- IOC code: SOM
- NOC: Somali Olympic Committee
- Website: www.nocsom.org

in Athens
- Competitors: 2 in 1 sport
- Flag bearer: Mohamed Ahmed Alim (head coach)
- Medals: Gold 0 Silver 0 Bronze 0 Total 0

Summer Olympics appearances (overview)
- 1972; 1976–1980; 1984; 1988; 1992; 1996; 2000; 2004; 2008; 2012; 2016; 2020; 2024;

= Somalia at the 2004 Summer Olympics =

Somalia competed at the 2004 Summer Olympics in Athens, Greece, from 13 to 29 August 2004. Since the civil war that broke out in the early 1990s, the Somali Olympic Committee has been supported by various factions centered on the capital of Mogadishu.

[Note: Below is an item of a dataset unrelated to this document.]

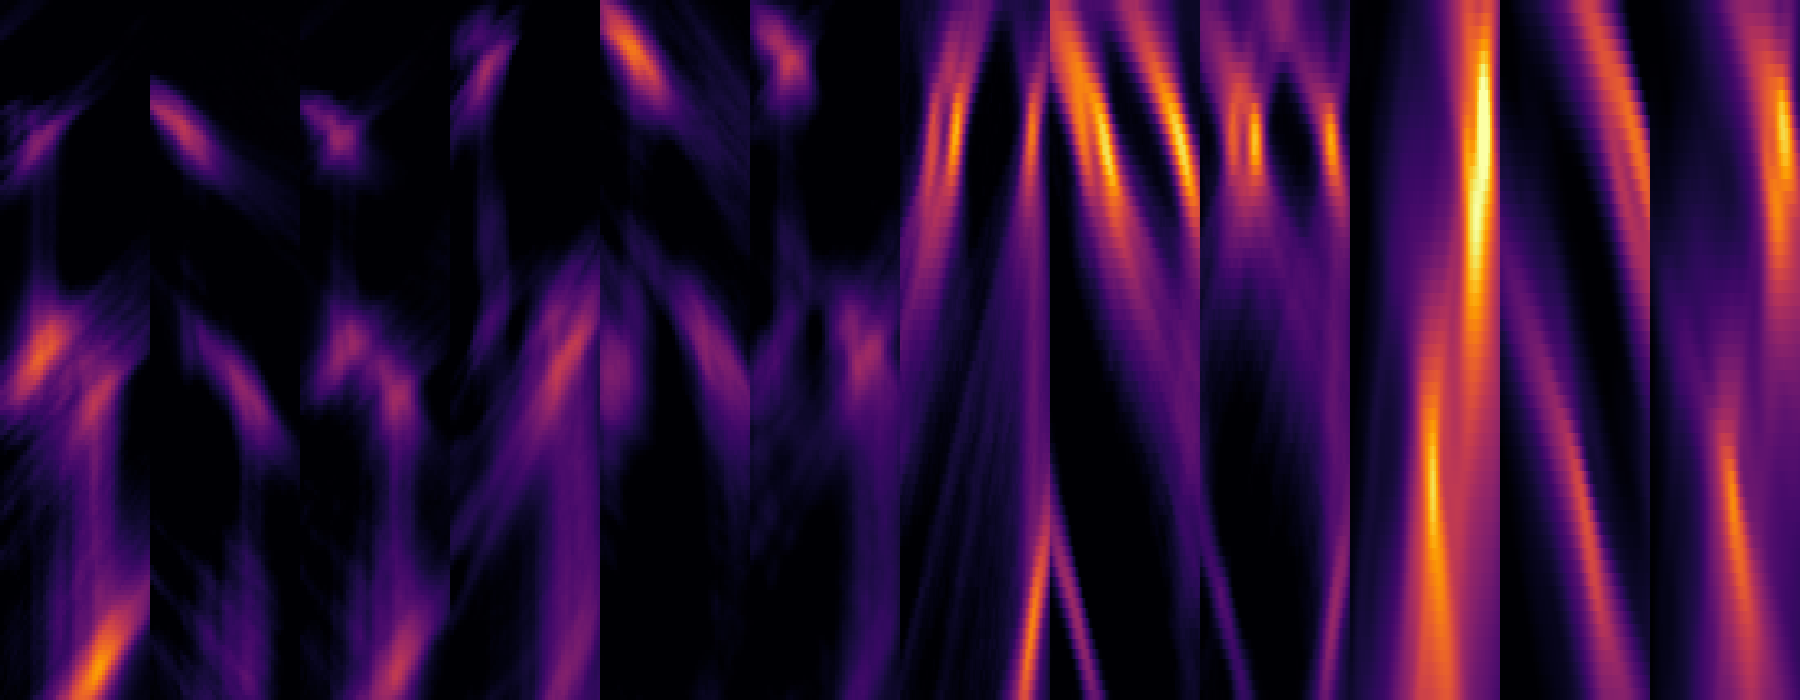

Somalia's two athletes were Fartun Abukar Omar, who finished last in her qualifying heat in the women's 100 meter sprint, and Abdulla Mohamed Hussein who finished with the slowest time of all runners in the qualifying for the men's 400 meters. Many Somali's also followed the progress of American runner Abdihakem Abdirahman who was born in Somalia but left that country at age 13. He finished twelfth in the 10,000 metre race.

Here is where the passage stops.